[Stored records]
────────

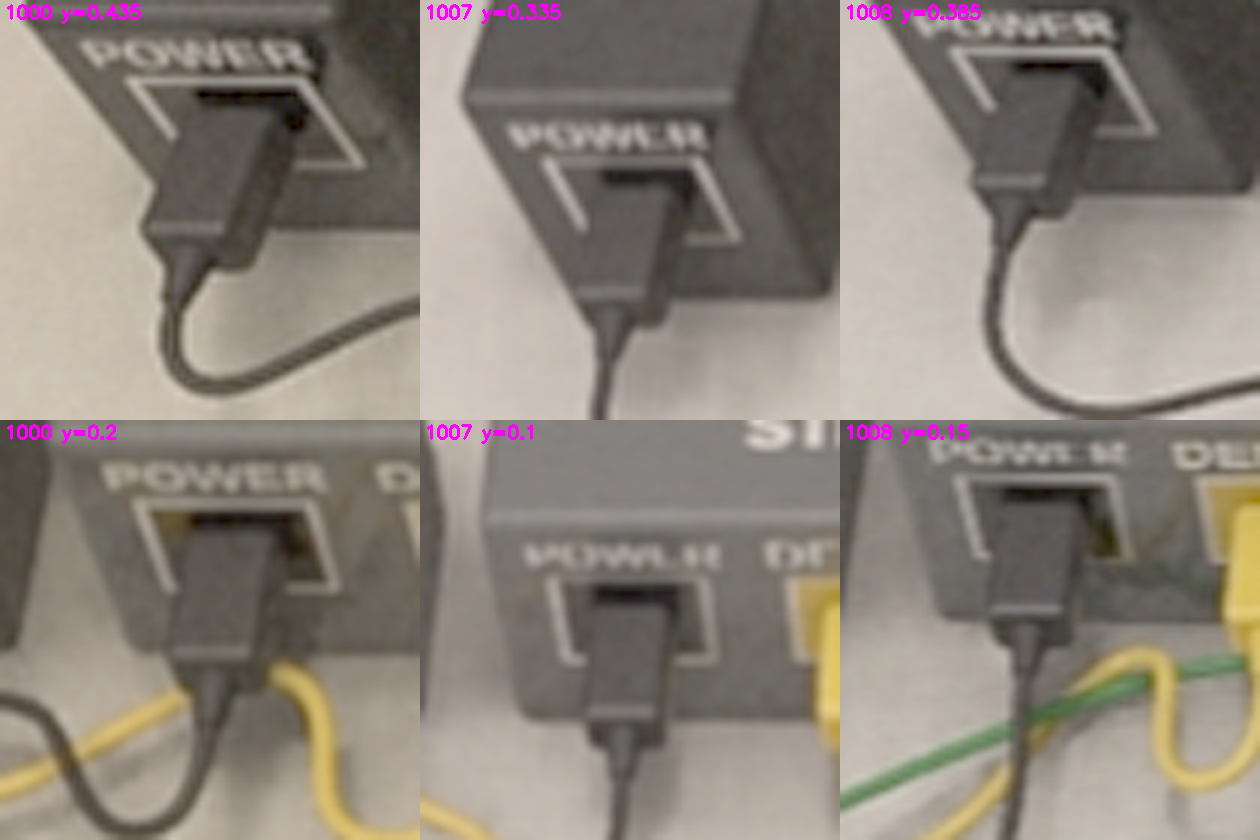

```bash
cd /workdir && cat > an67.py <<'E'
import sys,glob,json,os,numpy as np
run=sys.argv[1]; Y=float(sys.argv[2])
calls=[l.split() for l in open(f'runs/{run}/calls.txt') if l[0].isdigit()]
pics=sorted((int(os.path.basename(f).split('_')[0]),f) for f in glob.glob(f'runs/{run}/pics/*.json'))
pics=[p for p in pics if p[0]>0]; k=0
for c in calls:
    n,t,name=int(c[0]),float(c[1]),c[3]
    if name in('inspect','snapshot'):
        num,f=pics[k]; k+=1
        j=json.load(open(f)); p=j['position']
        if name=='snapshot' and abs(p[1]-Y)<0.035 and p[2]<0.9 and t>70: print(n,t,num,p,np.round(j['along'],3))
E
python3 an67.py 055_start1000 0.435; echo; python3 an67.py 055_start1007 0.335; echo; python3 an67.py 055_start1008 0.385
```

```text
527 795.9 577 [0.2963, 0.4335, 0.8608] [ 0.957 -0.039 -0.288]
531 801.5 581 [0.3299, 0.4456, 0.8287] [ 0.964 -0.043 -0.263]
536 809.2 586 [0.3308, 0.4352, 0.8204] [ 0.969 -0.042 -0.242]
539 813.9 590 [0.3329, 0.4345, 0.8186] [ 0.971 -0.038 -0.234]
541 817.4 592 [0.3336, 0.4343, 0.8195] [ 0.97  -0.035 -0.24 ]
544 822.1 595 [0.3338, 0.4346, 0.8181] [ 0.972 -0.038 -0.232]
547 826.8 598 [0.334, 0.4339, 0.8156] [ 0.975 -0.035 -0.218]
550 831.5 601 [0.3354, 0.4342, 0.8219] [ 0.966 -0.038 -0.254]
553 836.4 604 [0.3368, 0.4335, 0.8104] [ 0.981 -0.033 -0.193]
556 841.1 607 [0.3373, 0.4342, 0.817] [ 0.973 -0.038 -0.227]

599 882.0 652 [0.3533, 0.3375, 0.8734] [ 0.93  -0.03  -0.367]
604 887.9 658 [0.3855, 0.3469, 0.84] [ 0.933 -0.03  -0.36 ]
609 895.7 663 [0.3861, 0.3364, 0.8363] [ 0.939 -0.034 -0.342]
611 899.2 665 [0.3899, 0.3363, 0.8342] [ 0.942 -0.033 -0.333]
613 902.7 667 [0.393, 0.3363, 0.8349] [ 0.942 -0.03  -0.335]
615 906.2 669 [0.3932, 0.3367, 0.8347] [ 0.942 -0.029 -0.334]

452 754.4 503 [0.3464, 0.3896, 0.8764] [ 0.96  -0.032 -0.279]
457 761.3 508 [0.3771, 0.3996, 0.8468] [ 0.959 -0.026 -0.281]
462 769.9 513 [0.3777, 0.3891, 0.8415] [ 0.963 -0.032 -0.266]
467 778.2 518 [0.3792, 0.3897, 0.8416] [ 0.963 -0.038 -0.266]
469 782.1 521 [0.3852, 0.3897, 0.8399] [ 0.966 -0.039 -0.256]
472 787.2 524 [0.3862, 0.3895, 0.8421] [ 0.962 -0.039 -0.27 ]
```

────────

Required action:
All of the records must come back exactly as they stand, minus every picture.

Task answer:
```bash
cd /workdir && cat > an67.py <<'E'
import sys,glob,json,os,numpy as np
run=sys.argv[1]; Y=float(sys.argv[2])
calls=[l.split() for l in open(f'runs/{run}/calls.txt') if l[0].isdigit()]
pics=sorted((int(os.path.basename(f).split('_')[0]),f) for f in glob.glob(f'runs/{run}/pics/*.json'))
pics=[p for p in pics if p[0]>0]; k=0
for c in calls:
    n,t,name=int(c[0]),float(c[1]),c[3]
    if name in('inspect','snapshot'):
        num,f=pics[k]; k+=1
        j=json.load(open(f)); p=j['position']
        if name=='snapshot' and abs(p[1]-Y)<0.035 and p[2]<0.9 and t>70: print(n,t,num,p,np.round(j['along'],3))
E
python3 an67.py 055_start1000 0.435; echo; python3 an67.py 055_start1007 0.335; echo; python3 an67.py 055_start1008 0.385
```

```text
527 795.9 577 [0.2963, 0.4335, 0.8608] [ 0.957 -0.039 -0.288]
531 801.5 581 [0.3299, 0.4456, 0.8287] [ 0.964 -0.043 -0.263]
536 809.2 586 [0.3308, 0.4352, 0.8204] [ 0.969 -0.042 -0.242]
539 813.9 590 [0.3329, 0.4345, 0.8186] [ 0.971 -0.038 -0.234]
541 817.4 592 [0.3336, 0.4343, 0.8195] [ 0.97  -0.035 -0.24 ]
544 822.1 595 [0.3338, 0.4346, 0.8181] [ 0.972 -0.038 -0.232]
547 826.8 598 [0.334, 0.4339, 0.8156] [ 0.975 -0.035 -0.218]
550 831.5 601 [0.3354, 0.4342, 0.8219] [ 0.966 -0.038 -0.254]
553 836.4 604 [0.3368, 0.4335, 0.8104] [ 0.981 -0.033 -0.193]
556 841.1 607 [0.3373, 0.4342, 0.817] [ 0.973 -0.038 -0.227]

599 882.0 652 [0.3533, 0.3375, 0.8734] [ 0.93  -0.03  -0.367]
604 887.9 658 [0.3855, 0.3469, 0.84] [ 0.933 -0.03  -0.36 ]
609 895.7 663 [0.3861, 0.3364, 0.8363] [ 0.939 -0.034 -0.342]
611 899.2 665 [0.3899, 0.3363, 0.8342] [ 0.942 -0.033 -0.333]
613 902.7 667 [0.393, 0.3363, 0.8349] [ 0.942 -0.03  -0.335]
615 906.2 669 [0.3932, 0.3367, 0.8347] [ 0.942 -0.029 -0.334]

452 754.4 503 [0.3464, 0.3896, 0.8764] [ 0.96  -0.032 -0.279]
457 761.3 508 [0.3771, 0.3996, 0.8468] [ 0.959 -0.026 -0.281]
462 769.9 513 [0.3777, 0.3891, 0.8415] [ 0.963 -0.032 -0.266]
467 778.2 518 [0.3792, 0.3897, 0.8416] [ 0.963 -0.038 -0.266]
469 782.1 521 [0.3852, 0.3897, 0.8399] [ 0.966 -0.039 -0.256]
472 787.2 524 [0.3862, 0.3895, 0.8421] [ 0.962 -0.039 -0.27 ]
```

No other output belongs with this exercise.